Cex is Rjyan Kidwell from Baltimore, and no, that's not a typo. He added the silent J as an affectation, or possibly as a joke. It's always a little hard to tell. Cex started off making decidedly above average laptop electronica, before starting to chafe at the extreme seriousness and self-importance of the "intelligence dance music fraternity", which led him to reinvent himself as a geeky rapper, and before making a bizarre career left turn and releasing some albums that hover somewhere between emo and folktronica. I'm a big fan of his Tall, Dark & Handcuffed album; the more recent stuff is, er, a bit sombre. This is from his purist-baiting early album Oops I Did It Again, back when he was still doing the laptop stuff and was, shall we say, still finding his own voice. It's a bit school-of-early-Aphex-Twin, but even in those days he did it much better than most.
Also:
- Two of the Starbucks branches in the city centre have had their windows smashed in. It's thoughtful of Starbucks to put all their stores so close together. It means the protestors don't have so far to walk. Obviously, with this sort of devastatingly effective gesture politics, capitalism trembles.
- In an ambiguously worded story, the BBC claims that obscure indie band Koopa "could become the first unsigned group to land a UK Top 40 hit thanks to new chart rules." I'd link to the song, Blag, Steal & Borrow, but frankly it's pretty average. You can find it on Youtube if you're that bothered. The BBC might mean that Koopa will just be the first unsigned band who achieve a Top 40 placing as a direct consequence of the recent rule change, but it reads more like the author thinks they're going to be the first unsigned group, period. (The kiddie version of the story certainly does.)
They're not. Leaving aside quirky examples like Bis (first hit released by Chemikal Underground with no deal in place, if I remember right), Pop Will Eat Itself (had a hit with a record that their record label released after dropping them) or anyone on Factory (who were too busy hiring designers to actually pay lawyers or draw up contracts, and did everything on a handshake basis), there have been plenty of hit singles by bands who released their own records. Everything by the KLF, for example.
It's really not that earth-shattering an achievement.

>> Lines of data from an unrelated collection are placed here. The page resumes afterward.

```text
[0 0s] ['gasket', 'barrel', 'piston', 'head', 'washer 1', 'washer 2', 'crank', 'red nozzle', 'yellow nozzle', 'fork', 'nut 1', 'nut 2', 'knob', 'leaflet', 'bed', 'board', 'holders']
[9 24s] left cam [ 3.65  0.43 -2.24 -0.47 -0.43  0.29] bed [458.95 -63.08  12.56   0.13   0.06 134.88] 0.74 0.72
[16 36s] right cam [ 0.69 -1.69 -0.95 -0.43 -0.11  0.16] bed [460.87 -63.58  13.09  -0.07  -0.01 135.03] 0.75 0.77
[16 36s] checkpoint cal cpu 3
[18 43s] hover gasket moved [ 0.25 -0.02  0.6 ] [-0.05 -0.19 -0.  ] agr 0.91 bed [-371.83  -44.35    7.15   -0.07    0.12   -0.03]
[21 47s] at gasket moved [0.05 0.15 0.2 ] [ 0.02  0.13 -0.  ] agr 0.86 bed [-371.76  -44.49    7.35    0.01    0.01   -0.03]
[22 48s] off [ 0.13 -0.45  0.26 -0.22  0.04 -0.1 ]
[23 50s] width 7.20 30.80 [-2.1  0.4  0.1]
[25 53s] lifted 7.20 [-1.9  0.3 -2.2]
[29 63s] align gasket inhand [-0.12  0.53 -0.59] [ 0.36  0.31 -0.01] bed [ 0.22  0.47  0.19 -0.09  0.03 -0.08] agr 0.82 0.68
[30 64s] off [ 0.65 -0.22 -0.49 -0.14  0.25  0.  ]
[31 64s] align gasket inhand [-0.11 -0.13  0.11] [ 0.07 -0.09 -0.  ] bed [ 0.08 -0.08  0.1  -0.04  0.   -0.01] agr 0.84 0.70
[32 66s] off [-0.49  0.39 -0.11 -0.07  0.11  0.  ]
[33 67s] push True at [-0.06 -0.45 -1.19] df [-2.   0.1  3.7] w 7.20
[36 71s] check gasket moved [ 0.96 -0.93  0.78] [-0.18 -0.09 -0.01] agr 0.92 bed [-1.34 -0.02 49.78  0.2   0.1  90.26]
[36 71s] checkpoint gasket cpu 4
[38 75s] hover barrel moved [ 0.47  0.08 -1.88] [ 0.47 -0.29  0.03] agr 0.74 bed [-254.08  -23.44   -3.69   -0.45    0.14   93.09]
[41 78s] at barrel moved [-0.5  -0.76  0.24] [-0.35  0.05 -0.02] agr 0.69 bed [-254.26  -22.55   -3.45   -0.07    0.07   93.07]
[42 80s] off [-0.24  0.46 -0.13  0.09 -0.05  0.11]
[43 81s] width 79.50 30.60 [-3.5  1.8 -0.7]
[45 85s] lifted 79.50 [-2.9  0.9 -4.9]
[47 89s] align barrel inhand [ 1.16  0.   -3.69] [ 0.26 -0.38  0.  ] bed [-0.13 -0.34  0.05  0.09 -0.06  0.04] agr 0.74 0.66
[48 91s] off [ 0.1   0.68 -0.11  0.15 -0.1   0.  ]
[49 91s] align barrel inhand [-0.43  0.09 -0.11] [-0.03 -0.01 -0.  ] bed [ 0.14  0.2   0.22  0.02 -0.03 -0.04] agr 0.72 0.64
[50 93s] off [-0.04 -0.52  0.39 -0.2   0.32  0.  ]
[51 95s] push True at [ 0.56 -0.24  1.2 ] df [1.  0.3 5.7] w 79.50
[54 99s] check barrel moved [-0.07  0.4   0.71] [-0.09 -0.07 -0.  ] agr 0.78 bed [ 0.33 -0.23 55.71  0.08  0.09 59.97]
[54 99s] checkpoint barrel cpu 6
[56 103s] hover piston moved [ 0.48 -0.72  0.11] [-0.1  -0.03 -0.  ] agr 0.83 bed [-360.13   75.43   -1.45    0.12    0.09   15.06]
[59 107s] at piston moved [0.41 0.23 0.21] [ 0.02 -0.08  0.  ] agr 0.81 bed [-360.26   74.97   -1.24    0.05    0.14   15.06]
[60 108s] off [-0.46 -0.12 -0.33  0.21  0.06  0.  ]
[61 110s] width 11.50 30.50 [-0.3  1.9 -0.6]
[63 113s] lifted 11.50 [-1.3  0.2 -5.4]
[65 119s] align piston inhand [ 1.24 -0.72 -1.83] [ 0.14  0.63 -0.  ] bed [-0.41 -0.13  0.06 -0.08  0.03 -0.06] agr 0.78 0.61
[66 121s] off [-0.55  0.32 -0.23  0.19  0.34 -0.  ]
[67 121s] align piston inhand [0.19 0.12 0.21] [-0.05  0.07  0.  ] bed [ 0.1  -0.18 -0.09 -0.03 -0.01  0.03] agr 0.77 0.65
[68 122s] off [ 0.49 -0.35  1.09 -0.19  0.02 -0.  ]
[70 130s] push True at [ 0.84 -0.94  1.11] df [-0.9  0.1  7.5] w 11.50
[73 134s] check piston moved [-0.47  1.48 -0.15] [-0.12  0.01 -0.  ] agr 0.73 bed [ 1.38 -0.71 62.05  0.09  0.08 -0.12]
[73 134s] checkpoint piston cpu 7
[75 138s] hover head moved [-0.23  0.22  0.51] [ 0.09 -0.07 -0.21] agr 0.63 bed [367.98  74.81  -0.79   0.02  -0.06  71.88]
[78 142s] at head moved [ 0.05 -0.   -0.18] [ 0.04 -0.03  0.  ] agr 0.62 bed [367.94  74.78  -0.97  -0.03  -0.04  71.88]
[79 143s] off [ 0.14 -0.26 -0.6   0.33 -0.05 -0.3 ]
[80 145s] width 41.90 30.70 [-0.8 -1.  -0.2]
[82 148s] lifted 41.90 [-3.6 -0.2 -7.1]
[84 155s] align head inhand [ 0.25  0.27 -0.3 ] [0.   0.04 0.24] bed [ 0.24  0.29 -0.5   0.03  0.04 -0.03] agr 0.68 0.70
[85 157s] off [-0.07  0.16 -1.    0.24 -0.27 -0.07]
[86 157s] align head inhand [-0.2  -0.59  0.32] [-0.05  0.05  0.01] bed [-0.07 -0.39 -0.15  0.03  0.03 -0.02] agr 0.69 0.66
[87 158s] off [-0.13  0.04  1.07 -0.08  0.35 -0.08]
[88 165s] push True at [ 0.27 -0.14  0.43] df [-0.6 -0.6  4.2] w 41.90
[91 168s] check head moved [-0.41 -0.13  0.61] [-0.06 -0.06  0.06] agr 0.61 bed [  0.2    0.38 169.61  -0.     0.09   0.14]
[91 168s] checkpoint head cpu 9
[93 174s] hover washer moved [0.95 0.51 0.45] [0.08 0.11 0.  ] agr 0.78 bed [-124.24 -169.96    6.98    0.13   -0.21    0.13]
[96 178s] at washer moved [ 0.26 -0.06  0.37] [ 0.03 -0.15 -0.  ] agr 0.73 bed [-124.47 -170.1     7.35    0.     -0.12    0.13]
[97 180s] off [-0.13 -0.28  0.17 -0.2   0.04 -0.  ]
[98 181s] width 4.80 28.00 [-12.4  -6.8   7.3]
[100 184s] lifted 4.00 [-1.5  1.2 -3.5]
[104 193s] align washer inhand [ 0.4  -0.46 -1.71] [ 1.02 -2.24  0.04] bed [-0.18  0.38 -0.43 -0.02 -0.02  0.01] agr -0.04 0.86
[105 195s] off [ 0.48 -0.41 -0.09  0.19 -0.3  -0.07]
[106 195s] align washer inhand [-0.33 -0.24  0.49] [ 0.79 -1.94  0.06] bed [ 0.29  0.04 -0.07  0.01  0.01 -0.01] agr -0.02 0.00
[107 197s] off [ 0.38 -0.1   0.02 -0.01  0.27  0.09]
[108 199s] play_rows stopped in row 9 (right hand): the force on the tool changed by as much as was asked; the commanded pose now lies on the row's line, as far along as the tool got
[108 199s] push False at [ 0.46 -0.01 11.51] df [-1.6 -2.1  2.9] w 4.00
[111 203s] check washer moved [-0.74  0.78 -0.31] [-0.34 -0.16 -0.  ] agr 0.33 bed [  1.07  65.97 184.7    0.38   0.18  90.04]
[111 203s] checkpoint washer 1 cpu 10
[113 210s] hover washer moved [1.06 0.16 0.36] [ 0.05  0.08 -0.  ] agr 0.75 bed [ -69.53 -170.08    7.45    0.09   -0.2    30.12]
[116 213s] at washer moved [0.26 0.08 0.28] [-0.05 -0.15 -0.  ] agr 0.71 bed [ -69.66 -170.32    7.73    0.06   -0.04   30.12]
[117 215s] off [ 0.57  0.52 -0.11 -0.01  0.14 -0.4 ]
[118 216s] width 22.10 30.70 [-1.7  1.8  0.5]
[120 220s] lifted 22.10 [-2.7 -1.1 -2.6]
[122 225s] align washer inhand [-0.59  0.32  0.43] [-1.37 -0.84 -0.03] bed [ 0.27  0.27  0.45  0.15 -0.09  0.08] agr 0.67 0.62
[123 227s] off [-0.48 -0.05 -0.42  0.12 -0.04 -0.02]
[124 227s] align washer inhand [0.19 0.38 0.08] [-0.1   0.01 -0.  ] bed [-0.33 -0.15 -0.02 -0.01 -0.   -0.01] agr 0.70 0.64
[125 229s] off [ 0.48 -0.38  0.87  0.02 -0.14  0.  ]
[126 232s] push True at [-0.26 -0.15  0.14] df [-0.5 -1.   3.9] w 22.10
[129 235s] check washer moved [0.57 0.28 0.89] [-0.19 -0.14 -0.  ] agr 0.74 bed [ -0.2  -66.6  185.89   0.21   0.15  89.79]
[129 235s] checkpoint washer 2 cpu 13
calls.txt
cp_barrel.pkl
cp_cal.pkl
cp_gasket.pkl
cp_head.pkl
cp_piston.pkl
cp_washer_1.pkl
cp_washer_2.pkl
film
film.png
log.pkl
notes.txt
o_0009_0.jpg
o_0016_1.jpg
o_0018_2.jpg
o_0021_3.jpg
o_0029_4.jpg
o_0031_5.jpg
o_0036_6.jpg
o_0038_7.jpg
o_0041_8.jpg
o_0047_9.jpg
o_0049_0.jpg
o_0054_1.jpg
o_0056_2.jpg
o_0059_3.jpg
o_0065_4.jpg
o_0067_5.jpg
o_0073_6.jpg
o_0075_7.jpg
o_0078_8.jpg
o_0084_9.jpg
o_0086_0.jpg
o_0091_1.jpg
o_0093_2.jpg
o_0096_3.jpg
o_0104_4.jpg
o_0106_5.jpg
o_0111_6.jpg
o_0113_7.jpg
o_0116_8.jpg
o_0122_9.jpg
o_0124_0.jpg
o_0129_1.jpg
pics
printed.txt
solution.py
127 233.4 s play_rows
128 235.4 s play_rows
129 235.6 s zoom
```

That said, there's a germ of a story here, because it's true that the new rules mean you can make the charts with download-only releases, which are logistically a lot simpler than forming your own physical record label, and so it reduces the barriers to entry considerably. It is significant, at least somewhat, that bands as low-budget and obscure as Koopa can chart under the new rules, and it does flag up the serious question of what record labels are actually for in a post-physical world. But Koopa are no more "unsigned" than any other band who've released their own records without going through a record label.